In Burch-Clay v. Debra J. Taylor, Individually and In Her Capacity as Superintendent of Schools, Rutland Central Supervisory Union, 2015 VT 110 (August 21, 2015), the Vermont Supreme Court rejected a school principal’s claims that error and bias invalidated the termination of her employment.

Issue: Whether certain alleged procedural defects in Plaintiff principal’s post-termination hearing amounted to a denial of due process, and whether the school board had sufficient and just cause to terminate Plaintiff.

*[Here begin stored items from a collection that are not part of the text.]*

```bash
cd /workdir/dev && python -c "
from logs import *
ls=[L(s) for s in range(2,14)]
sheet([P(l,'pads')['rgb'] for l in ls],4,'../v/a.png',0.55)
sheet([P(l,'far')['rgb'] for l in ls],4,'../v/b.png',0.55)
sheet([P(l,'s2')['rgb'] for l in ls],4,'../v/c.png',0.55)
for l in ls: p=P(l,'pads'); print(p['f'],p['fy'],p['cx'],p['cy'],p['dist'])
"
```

Holding: The Court affirmed the Board’s decision to terminate Plaintiff, finding: (1) no violation of the Administrative Procedures Act, because the APA applies only to state agencies, not to school boards; (2) no violation of Vermont’s open-meeting law, because an email between Board members containing information for the next meeting does not itself fall under the category of a “meeting” that must be open; (3) no evidence of bias, because the fact that the Board both initiated the termination and adjudicated the grounds for the termination, without more, was not evidence of improper bias (and in fact, the Board playing this dual role is set out by statute in 16 V.S.A. § 243(d), under which Plaintiff brought her due process challenge; (4) no impermissible conflict of interest in the Board defending itself against a related open-meetings suit brought by parents, because the suit was withdrawn before the post-termination hearing was commenced; (5) no deprivation of a fair and impartial hearing, despite the fact that the Board chair presided over the hearing and acted as a witness therein, because Board chair recused himself from the final adjudication; (6) no abuse of discretion by the Board in excluding an email Plaintiff argued was probative of the Board’s improper motives, because the email did not actually demonstrate bias, and Plaintiff was not prejudiced by its exclusion; and (7) the Board had just and sufficient cause to terminate because it had evidence of performance problems and insubordination, and it gave her fair notice that her conduct could result in termination.